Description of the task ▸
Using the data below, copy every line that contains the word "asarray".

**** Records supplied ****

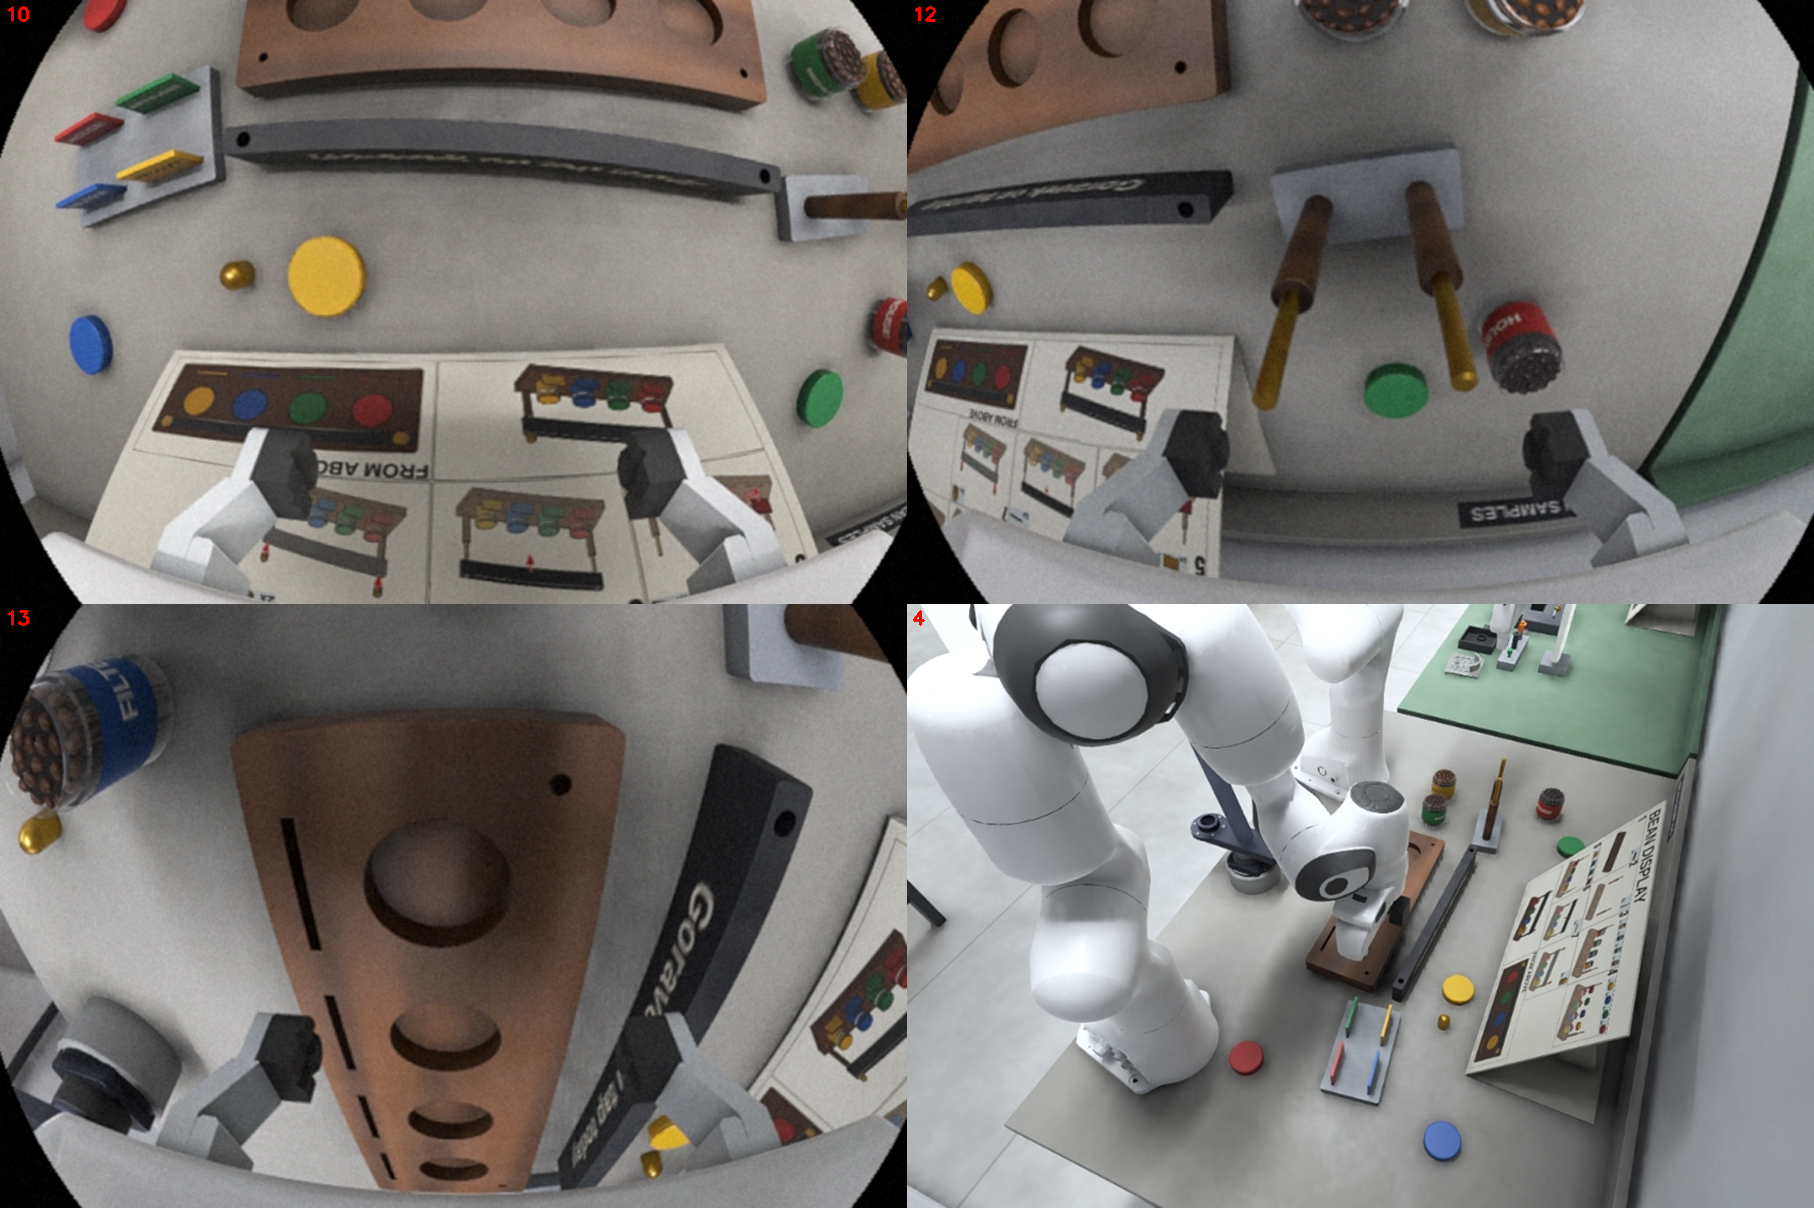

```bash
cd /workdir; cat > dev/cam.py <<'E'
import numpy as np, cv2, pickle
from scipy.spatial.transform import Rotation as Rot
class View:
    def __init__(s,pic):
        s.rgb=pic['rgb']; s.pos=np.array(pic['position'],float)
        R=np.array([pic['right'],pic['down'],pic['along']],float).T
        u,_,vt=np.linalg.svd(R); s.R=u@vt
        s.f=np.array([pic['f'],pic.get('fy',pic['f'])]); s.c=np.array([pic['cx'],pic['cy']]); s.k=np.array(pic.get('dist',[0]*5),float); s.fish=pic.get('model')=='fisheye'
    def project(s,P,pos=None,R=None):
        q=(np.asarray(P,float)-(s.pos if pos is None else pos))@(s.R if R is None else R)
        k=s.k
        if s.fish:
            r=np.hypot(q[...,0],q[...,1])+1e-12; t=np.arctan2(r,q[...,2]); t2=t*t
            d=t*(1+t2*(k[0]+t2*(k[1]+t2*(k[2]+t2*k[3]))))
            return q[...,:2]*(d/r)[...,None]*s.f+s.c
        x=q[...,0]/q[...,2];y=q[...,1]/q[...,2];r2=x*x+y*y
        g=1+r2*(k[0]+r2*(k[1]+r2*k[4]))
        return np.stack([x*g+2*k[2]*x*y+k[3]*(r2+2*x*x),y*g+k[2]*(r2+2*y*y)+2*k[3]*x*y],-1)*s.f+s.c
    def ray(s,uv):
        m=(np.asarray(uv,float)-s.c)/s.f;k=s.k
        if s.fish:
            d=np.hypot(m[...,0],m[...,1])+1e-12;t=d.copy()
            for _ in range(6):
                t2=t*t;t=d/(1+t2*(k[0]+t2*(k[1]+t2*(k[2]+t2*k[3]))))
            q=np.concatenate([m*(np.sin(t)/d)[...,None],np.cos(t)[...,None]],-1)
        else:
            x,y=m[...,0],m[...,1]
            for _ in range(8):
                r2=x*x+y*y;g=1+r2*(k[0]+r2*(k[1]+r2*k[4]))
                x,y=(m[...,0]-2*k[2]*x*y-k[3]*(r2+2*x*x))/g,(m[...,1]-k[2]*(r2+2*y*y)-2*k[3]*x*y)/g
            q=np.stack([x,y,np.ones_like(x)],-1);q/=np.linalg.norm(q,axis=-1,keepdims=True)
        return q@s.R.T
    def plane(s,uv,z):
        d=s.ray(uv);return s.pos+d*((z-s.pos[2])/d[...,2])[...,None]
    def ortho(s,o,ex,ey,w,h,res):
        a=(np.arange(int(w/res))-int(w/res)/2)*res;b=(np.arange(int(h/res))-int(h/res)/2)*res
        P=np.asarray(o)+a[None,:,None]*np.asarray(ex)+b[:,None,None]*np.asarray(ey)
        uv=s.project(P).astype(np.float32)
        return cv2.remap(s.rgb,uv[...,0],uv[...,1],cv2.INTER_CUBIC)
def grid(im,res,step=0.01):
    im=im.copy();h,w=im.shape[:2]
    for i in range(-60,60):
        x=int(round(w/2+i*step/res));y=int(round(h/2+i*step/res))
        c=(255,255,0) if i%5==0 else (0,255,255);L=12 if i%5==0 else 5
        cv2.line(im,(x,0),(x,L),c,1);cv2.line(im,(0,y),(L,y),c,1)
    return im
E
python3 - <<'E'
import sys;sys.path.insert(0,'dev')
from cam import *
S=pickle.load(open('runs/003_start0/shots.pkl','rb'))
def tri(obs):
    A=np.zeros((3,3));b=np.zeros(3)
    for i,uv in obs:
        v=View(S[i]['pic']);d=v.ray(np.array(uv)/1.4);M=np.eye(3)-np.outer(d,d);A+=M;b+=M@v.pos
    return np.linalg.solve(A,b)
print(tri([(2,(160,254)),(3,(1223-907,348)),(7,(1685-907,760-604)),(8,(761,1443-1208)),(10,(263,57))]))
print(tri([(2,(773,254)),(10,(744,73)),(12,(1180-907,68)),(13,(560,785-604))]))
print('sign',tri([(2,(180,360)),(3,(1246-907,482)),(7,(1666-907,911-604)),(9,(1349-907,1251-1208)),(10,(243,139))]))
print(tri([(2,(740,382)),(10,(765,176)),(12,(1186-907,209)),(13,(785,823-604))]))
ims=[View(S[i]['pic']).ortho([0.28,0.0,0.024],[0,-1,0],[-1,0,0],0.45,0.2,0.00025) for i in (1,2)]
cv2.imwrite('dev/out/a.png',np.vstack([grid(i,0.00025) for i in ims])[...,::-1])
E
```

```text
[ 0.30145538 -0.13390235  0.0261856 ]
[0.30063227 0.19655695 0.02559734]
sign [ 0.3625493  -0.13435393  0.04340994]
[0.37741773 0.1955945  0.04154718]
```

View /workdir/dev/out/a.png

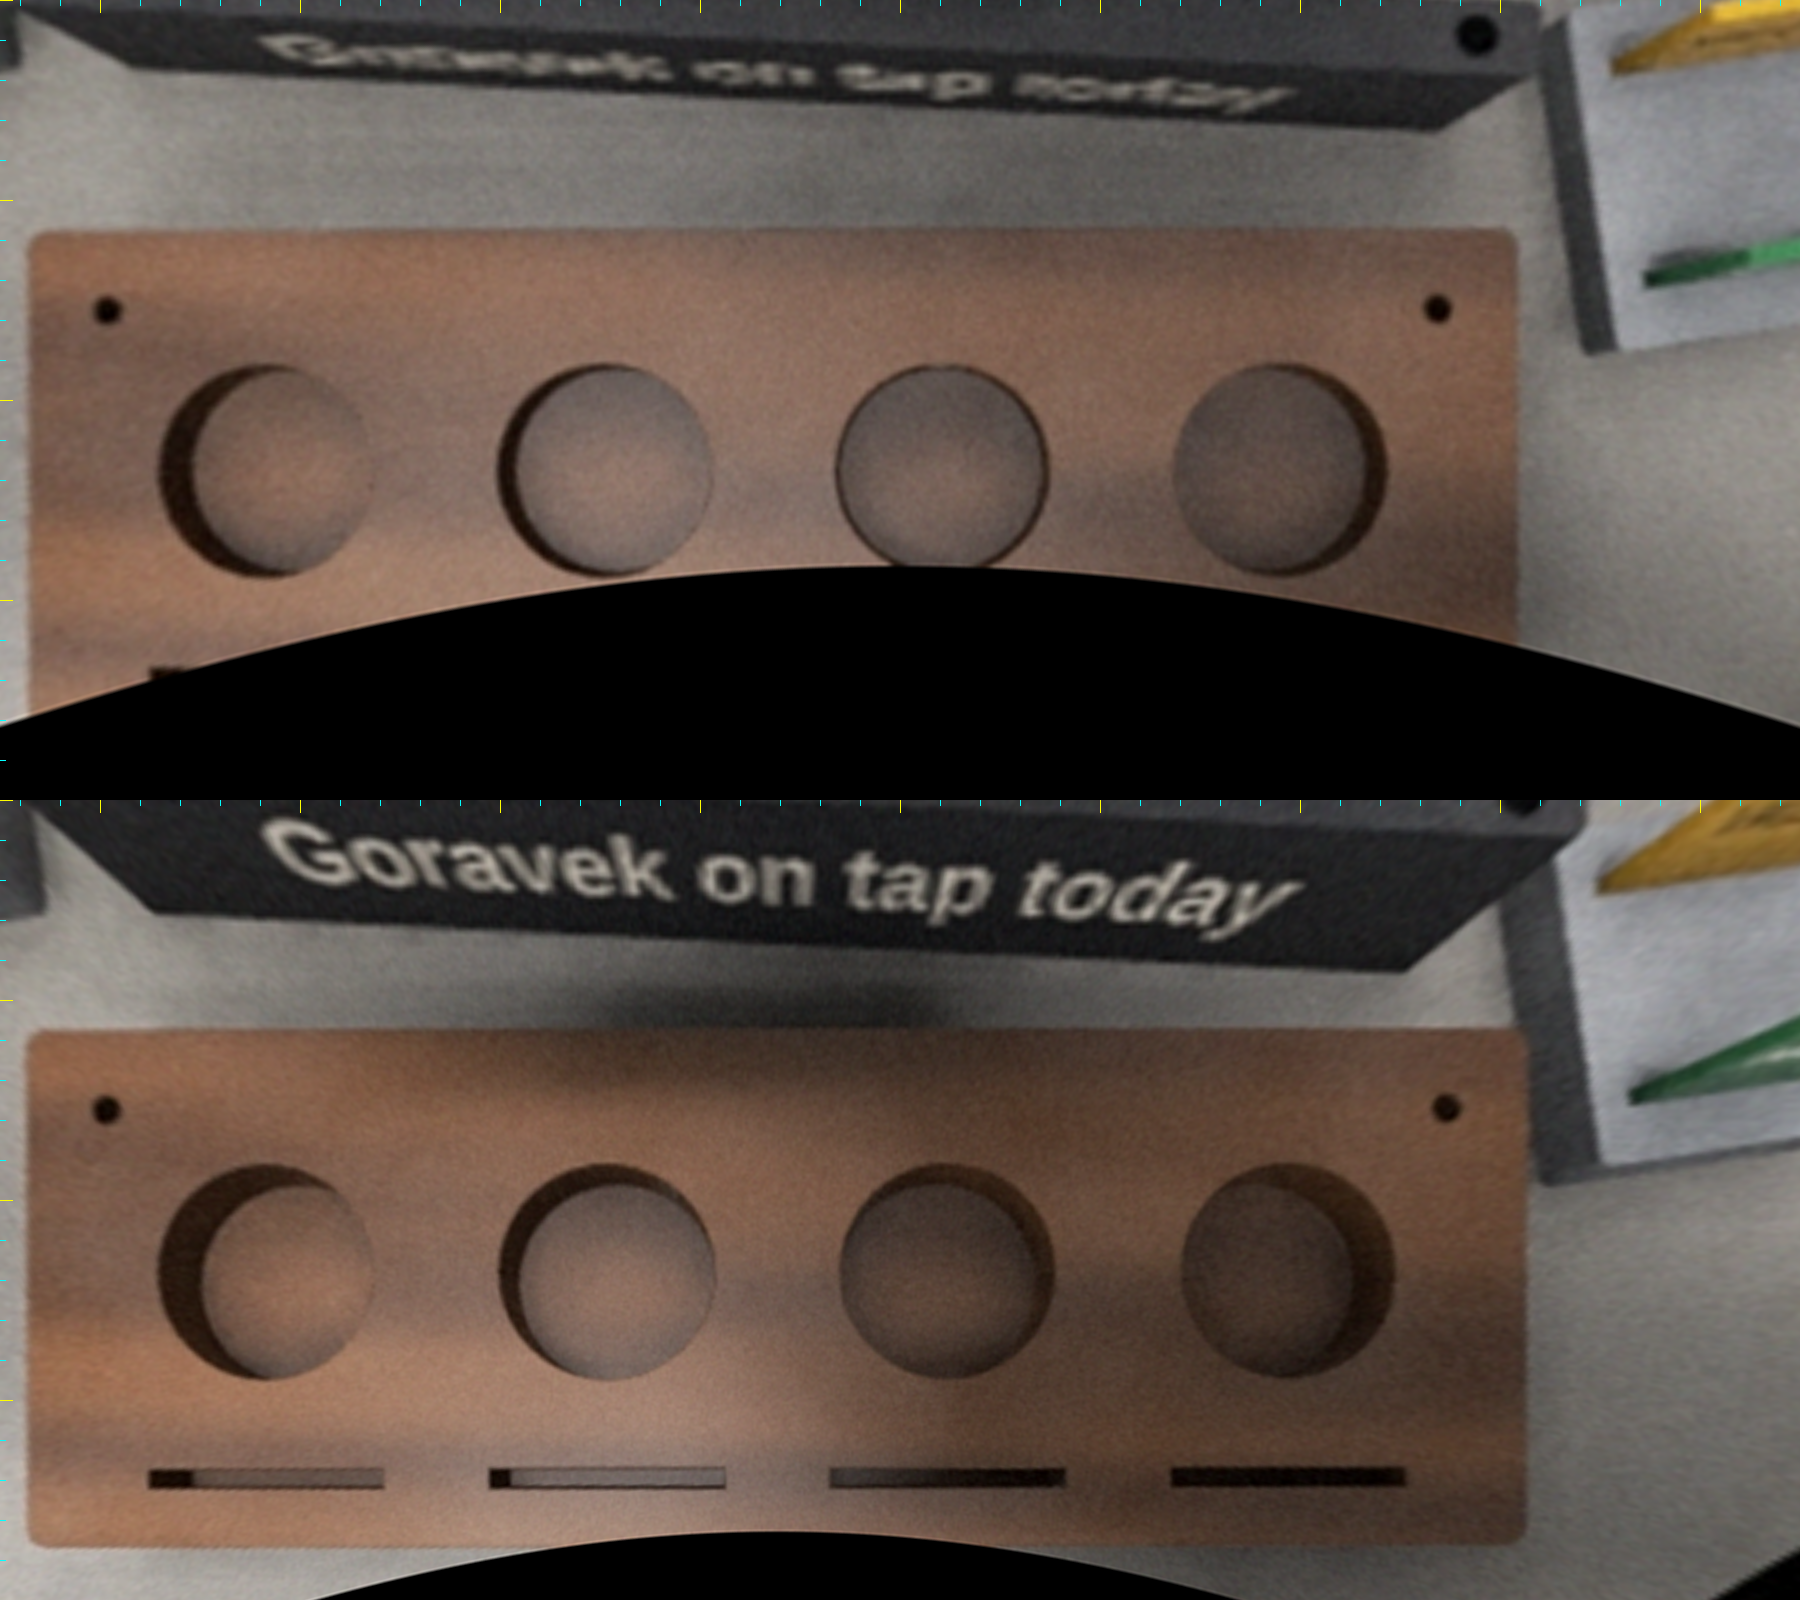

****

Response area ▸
        q=(np.asarray(P,float)-(s.pos if pos is None else pos))@(s.R if R is None else R)
        m=(np.asarray(uv,float)-s.c)/s.f;k=s.k
        P=np.asarray(o)+a[None,:,None]*np.asarray(ex)+b[:,None,None]*np.asarray(ey)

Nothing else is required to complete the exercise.